Electron. J. Diff. Eqns., Vol. 2006(2006), No. 137, pp. 1-11.

A property of the H-convergence for elasticity in perforated domains

Hamid Haddadou

Abstract:
In this article, we obtain the $H_{e}^{0}$-convergence as a limit case of the $H_{e}$-convergence.
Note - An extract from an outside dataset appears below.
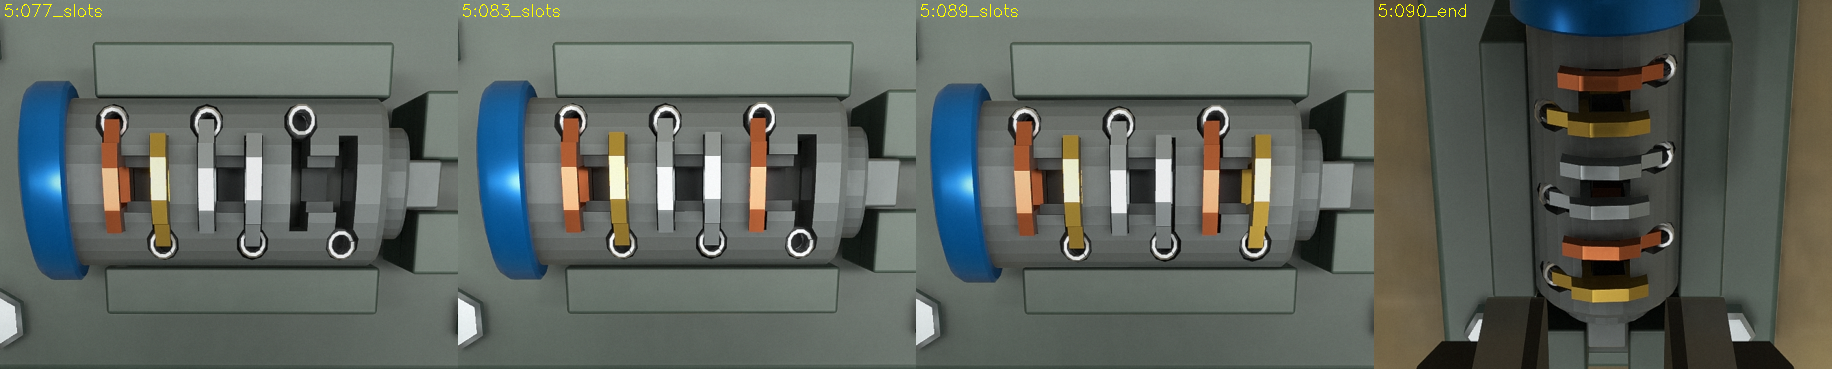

More precisely, if $\Omega_{\varepsilon}$ is a perforated domain with (admissible) holes $T_{\varepsilon}$ and $\chi_{\varepsilon}$ denote its characteristic function and if $(A^{\varepsilon},T_{\varepsilon}) \rightharpoonup A^{0}$, we show how the behavior as $(\varepsilon,\delta)\to(0,0)$ of the double sequence of tensors $A^{\varepsilon}_{\delta}=(\chi_{\varepsilon}
+\delta(1-\chi_{\varepsilon}))
A^{\varepsilon}$ is connected to $A^{0}$. These results extend those given by Cioranescu, Damlamian, Donato and Mascarenhas in [3] for the $H$-convergence of the scalar second elliptic operators to the linearized elasticity systems.

Submitted July 6, 2006. Published October 31, 2006.
Math Subject Classifications: 35B40, 74B05.
Key Words: Homogenization; H-convergence; linearized elasticity system; perforated domains.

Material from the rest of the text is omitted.